Scottish Ballet is making one of its rare and highly valued visits south of the Tweed and Solway this week. Between Wednesday and Saturday, it will dance Emergence and MC 14/22 (ceci est mon corps) at Sadler's Wells. I will be there on Saturday evening.

If you are free tonight, the interview takes place between 19:30 and 20:30 tonight on the 1st floor of the Civil Service Club at 13 - 15 Great Scotland Yard, London SW1A 2HJ. The Club is next to the Nigerian embassy and on several bus routes. The nearest Underground stations are Charing Cross and Embankment.

Sunday, 4 June 2017

A Phial of the Antidote

Photo Mattia Giannuzz
Creative Commons Attribution-Share-Alike 3.0 Unported Licence
Source Wikipedia






















I had intended to write about the brilliant Southbank Centre's Alchemy Doncaster festival of South Asian arts that Gita and I attended at CAST in Doncaster yesterday and Friday but after last night's outrage in our capital, I am not in the mood for celebrating and I  doubt that my readers are in a celebratory mood either.

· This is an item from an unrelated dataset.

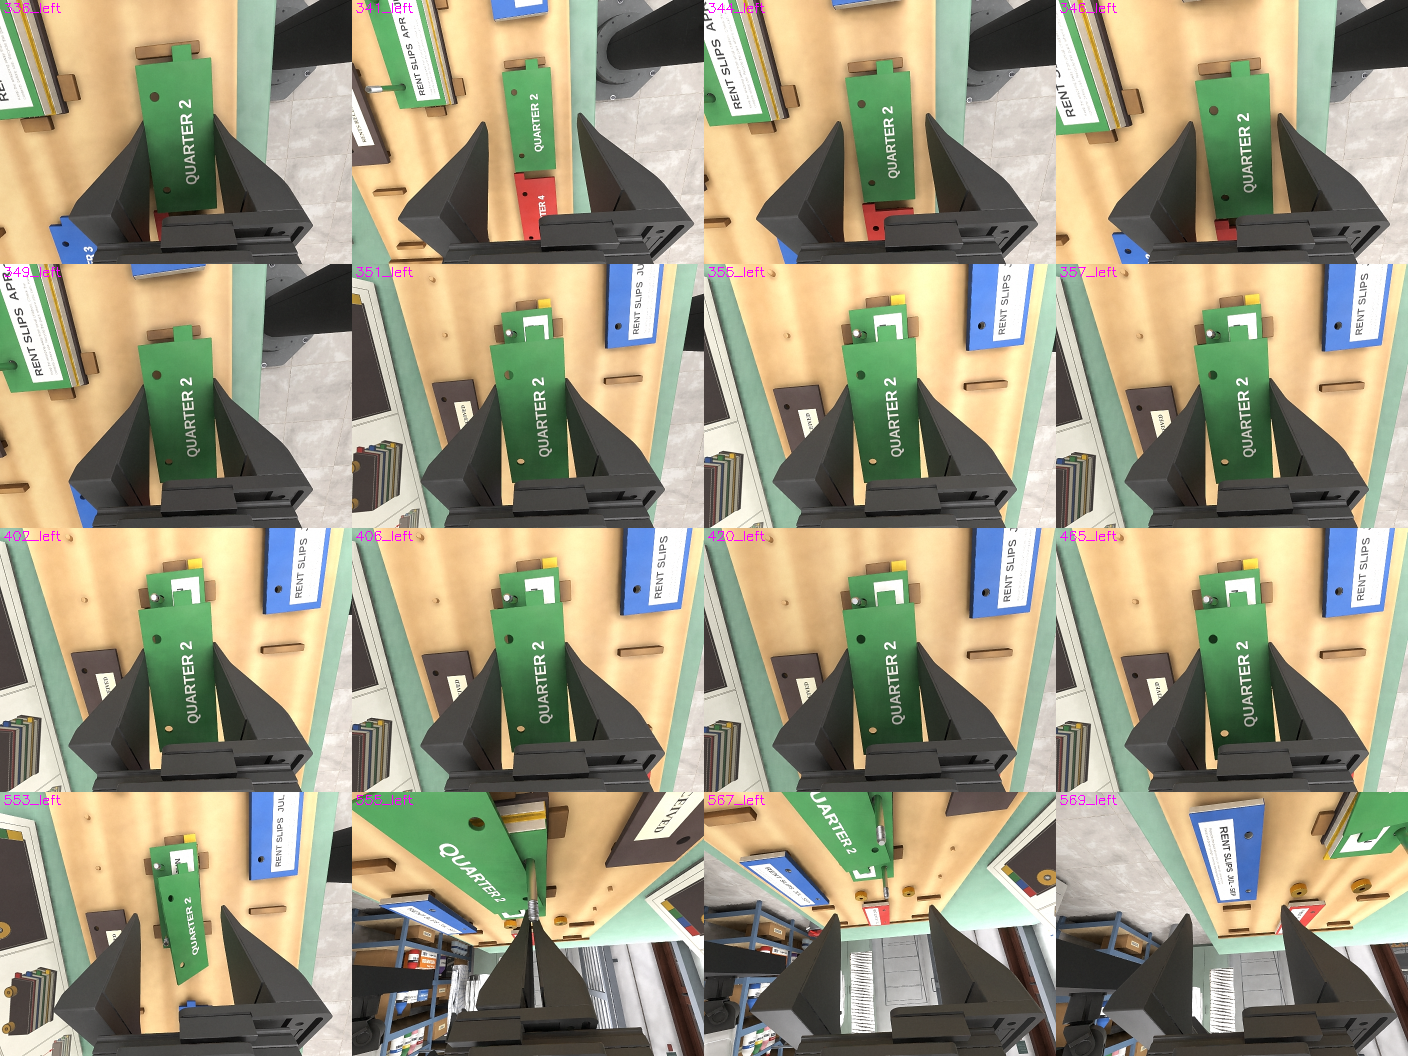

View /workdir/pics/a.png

However, I do intend to report on the festival soon because the arts are the antidote to the toxins of hate that have led to terrorism and all sorts of other distressing events recently.

This weekend's festival of comedy, dance, drama, gastronomy, music, photography and poetry from British artists of South Asian heritage and artists of the South Asian diaspora living here contains a phial of the antidote.  Cakes, a brilliant monologue by Bilal Zafar, in which he gently took the mickey out of folks who have a problem with Muslims with his tweets about a fictitious Muslim only cake shop in Bristol is just one example. Whether intended or not, Cakes reminds me of Sir Toby's riposte to Malvolio:
"Dost thou think, because thou art virtuous, there shall be no more cakes and ale?"
Bilal has posted a video of his monologue to YouTube which I think you will enjoy.

Gita and I will review Bring on the Bollywood with its brilliant dancing as well as many of the other performances this week but today our thoughts are with the victims of last night's appalling violence and their friends and relations.